Electronic signatures, or eSignatures, come in various forms, all used to indicate agreement or approval on digital documents and transactions. Here are some common forms:

  • Authorizing actions through application login.
  • Signing with a stylus or finger on a digital tablet.
  • Entering a name into an email as a signatory.
  • Confirming agreement on a web page by clicking after verifying identity prompt.
  • Appending a digitized image of a handwritten signature.
  • Voice command.

Generally, electronic signatures are deemed to have the same evidential weight as the signatures referred to in this law if they comply with the provisions prescribed in the regulations. The operations of eSignature in Kuwait are regulated by Law No. 20 of 2014 on Electronic Transactions. The regulation categorizes these types of signatures into two:-

  • Standard (simple) Electronic Signature
  • Secure/Protected Electronic Signature

These signatures under Article 3 of the regulation are deemed to be equivalent to wet ink signatures and, with extension, legally valid. 

A simple electronic signature is defined as electronic data that takes the form of letters, numbers, symbols, signs or others. Such data is necessarily listed in, attached to or associated with an electronic document or record through electronic, digital, optical or other means.
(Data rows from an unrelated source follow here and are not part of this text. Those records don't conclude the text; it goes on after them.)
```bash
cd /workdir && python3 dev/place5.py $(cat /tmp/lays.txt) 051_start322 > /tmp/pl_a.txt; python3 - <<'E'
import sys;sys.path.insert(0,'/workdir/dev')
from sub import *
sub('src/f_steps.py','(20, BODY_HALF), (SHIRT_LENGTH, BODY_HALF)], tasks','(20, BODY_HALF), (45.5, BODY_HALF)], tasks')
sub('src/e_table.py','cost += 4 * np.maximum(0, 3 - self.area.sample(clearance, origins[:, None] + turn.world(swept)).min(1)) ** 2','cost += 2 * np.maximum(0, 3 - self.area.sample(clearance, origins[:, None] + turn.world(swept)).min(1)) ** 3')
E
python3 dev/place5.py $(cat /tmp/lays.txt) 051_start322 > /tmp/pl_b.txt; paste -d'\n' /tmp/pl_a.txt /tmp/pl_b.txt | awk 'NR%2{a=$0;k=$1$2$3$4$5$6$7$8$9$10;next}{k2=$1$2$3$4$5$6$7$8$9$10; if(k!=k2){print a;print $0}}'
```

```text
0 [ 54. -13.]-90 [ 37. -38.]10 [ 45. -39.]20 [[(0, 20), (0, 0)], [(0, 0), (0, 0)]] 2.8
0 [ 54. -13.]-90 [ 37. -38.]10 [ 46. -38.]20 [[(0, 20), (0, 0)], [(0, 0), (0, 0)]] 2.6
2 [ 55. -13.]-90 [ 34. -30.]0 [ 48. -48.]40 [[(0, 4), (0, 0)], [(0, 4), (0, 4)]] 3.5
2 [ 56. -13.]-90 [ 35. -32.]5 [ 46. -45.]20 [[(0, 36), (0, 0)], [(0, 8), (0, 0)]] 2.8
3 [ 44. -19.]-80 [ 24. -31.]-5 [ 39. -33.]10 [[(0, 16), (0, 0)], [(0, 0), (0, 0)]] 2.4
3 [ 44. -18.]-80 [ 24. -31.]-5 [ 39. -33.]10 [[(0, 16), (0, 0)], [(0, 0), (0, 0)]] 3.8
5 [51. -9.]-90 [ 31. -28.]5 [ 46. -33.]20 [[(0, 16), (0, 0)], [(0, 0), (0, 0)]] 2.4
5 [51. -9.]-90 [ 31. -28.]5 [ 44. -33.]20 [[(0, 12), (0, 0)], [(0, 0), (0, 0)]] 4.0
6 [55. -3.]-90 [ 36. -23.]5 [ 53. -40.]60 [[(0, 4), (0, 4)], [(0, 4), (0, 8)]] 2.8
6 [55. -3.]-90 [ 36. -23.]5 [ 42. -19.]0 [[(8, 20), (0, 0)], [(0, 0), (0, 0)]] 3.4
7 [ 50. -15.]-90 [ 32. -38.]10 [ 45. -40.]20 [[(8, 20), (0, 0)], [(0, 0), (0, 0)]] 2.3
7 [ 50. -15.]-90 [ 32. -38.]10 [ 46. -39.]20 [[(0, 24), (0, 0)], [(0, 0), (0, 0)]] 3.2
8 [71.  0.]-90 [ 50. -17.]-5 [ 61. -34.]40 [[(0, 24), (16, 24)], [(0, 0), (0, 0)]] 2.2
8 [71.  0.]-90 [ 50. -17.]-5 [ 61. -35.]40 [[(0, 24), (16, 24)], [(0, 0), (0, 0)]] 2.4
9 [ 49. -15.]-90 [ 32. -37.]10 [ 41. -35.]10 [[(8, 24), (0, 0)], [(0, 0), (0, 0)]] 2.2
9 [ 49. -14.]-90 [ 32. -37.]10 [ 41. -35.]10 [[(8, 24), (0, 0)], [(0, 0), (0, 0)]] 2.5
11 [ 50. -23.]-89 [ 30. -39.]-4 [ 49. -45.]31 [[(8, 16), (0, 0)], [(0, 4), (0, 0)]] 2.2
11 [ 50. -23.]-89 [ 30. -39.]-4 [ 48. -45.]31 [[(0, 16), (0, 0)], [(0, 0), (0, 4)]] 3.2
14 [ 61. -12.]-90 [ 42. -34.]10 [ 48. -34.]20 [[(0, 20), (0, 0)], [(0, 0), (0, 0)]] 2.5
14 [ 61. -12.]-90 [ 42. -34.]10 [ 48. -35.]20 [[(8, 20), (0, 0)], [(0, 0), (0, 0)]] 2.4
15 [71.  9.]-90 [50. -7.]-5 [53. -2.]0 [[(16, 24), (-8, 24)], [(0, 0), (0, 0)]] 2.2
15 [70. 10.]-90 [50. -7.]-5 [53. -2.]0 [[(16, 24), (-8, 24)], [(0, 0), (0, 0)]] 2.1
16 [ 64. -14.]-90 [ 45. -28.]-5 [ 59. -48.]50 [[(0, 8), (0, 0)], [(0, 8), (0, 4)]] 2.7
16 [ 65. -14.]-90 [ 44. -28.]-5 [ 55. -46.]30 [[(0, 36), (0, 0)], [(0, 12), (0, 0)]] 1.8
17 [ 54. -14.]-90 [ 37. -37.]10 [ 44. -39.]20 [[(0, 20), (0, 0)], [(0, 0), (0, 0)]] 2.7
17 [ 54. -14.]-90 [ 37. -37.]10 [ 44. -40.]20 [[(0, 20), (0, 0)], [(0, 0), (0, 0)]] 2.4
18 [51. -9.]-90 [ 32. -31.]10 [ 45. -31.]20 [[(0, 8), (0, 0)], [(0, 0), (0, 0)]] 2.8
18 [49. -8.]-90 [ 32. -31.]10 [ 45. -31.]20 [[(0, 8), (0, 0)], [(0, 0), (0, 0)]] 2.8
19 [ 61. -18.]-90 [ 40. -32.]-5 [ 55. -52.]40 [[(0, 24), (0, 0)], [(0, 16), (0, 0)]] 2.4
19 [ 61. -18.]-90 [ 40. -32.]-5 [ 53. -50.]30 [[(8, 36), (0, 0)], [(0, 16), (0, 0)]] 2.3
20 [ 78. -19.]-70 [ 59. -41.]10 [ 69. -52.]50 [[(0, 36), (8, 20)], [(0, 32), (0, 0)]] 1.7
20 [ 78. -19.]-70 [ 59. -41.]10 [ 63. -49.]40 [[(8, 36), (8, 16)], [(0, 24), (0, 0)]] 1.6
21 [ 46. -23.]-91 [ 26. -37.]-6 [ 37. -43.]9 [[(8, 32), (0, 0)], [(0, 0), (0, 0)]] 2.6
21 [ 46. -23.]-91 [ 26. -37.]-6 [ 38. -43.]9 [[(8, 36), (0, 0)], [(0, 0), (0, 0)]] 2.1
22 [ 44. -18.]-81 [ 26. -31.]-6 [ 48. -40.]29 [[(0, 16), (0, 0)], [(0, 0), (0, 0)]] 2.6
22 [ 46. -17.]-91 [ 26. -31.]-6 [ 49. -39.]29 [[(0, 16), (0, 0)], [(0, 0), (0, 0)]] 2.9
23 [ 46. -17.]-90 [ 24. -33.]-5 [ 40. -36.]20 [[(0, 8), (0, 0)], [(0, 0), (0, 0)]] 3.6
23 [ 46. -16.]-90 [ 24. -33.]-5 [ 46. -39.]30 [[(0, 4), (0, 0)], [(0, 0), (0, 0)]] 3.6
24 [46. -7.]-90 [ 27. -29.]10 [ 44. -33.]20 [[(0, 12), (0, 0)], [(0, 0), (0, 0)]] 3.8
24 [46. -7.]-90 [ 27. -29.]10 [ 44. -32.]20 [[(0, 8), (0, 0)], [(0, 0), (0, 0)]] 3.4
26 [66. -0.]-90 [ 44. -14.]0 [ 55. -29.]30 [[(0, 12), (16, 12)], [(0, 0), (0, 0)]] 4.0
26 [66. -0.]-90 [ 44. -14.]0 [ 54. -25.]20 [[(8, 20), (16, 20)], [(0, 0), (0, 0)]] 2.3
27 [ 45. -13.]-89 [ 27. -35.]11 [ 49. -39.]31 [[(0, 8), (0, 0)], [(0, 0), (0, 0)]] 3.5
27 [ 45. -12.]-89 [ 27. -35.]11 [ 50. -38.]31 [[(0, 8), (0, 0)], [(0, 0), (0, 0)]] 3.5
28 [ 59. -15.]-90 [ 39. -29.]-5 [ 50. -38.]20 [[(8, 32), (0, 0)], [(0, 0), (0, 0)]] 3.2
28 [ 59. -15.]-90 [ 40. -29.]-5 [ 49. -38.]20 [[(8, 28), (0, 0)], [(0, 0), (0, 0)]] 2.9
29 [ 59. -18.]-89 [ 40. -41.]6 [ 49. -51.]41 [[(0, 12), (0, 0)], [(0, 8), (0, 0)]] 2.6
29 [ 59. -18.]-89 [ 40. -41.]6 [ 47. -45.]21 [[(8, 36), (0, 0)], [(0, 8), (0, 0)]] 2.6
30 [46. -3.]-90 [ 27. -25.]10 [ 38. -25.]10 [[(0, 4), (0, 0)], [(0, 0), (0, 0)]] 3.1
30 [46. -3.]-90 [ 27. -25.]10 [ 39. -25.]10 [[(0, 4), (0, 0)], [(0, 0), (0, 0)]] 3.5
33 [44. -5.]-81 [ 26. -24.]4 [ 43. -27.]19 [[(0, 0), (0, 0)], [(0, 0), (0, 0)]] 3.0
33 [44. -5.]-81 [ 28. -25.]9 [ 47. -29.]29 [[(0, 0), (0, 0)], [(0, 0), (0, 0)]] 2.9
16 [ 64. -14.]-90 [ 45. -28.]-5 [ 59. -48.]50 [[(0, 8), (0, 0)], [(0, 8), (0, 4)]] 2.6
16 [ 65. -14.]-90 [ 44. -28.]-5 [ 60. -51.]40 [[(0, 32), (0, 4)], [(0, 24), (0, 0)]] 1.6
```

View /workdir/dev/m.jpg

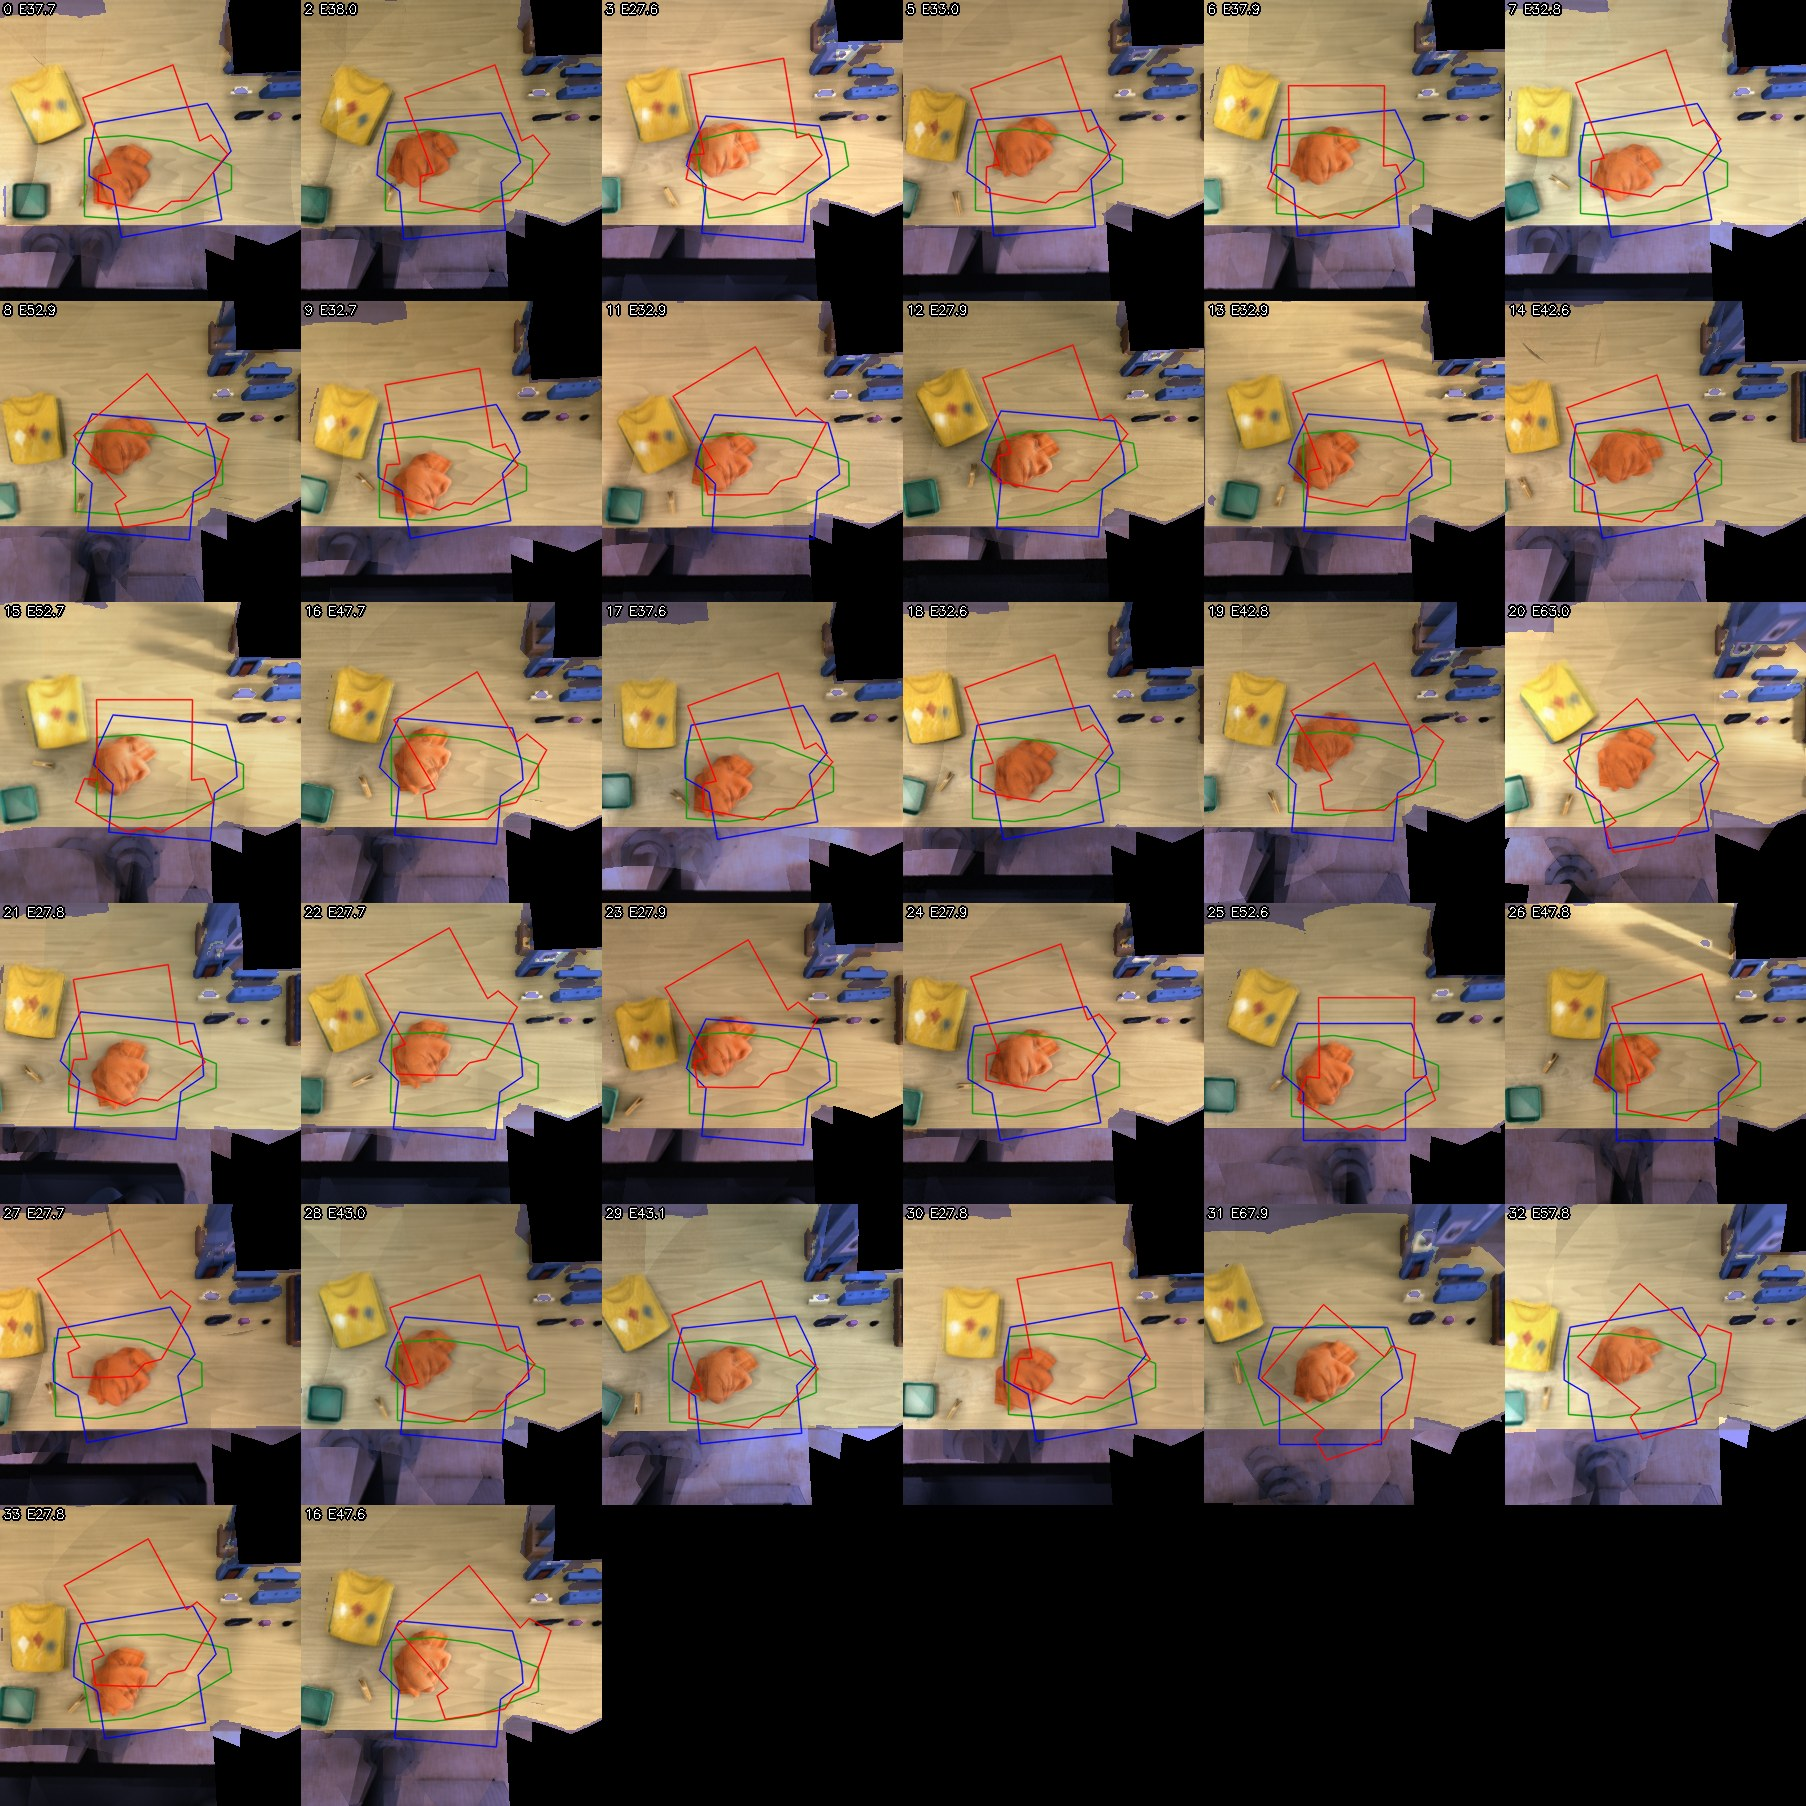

The data has a nature that identifies and distinguishes the person who signed the document or record.

Protected electronic signature [Secure electronic signature]: The electronic signature fulfilling the following conditions [under Article (19) of the regulation].

  • It must allow for the signatory to be identified.
  • It must be uniquely associated with the signatory.
  • It must be created using a reliable signing tool that is under the signatory’s sole control at the moment of signing.
  • It must enable the detection of any alterations to the data linked to the secure signature or to the connection between the signature and the signatory.

To be uniquely linked to the signatory

A secure electronic signature must be uniquely connected to the person who is using it. The signature must be uniquely made with methods that only the signer has access to, like a private key and confidential info, to verify their identity.

The use and incorporation remain in their sole control

The person using the secure electronic signature must have sole control over the means of creating the signature. Typically, this requires managing a key pair or two-factor authentication, with the signer exclusively holding the private key to prevent unauthorized signature forgery.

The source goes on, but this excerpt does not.